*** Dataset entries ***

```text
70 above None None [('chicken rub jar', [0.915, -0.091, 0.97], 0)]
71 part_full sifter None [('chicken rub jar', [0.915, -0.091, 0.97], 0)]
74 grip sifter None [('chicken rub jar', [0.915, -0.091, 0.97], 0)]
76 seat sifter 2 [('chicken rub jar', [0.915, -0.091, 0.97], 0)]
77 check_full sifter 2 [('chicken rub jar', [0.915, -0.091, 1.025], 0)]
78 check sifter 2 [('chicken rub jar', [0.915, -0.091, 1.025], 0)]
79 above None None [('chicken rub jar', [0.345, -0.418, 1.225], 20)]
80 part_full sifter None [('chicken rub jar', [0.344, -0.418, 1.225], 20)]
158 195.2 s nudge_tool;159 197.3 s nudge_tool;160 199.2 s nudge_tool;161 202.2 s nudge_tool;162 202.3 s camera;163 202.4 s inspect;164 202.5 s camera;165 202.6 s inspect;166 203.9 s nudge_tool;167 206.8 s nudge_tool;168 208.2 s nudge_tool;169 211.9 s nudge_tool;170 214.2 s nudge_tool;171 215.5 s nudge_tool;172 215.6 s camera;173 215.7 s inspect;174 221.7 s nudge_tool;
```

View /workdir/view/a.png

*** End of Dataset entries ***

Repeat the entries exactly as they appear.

```text
70 above None None [('chicken rub jar', [0.915, -0.091, 0.97], 0)]
71 part_full sifter None [('chicken rub jar', [0.915, -0.091, 0.97], 0)]
74 grip sifter None [('chicken rub jar', [0.915, -0.091, 0.97], 0)]
76 seat sifter 2 [('chicken rub jar', [0.915, -0.091, 0.97], 0)]
77 check_full sifter 2 [('chicken rub jar', [0.915, -0.091, 1.025], 0)]
78 check sifter 2 [('chicken rub jar', [0.915, -0.091, 1.025], 0)]
79 above None None [('chicken rub jar', [0.345, -0.418, 1.225], 20)]
80 part_full sifter None [('chicken rub jar', [0.344, -0.418, 1.225], 20)]
158 195.2 s nudge_tool;159 197.3 s nudge_tool;160 199.2 s nudge_tool;161 202.2 s nudge_tool;162 202.3 s camera;163 202.4 s inspect;164 202.5 s camera;165 202.6 s inspect;166 203.9 s nudge_tool;167 206.8 s nudge_tool;168 208.2 s nudge_tool;169 211.9 s nudge_tool;170 214.2 s nudge_tool;171 215.5 s nudge_tool;172 215.6 s camera;173 215.7 s inspect;174 221.7 s nudge_tool;
```

View /workdir/view/a.png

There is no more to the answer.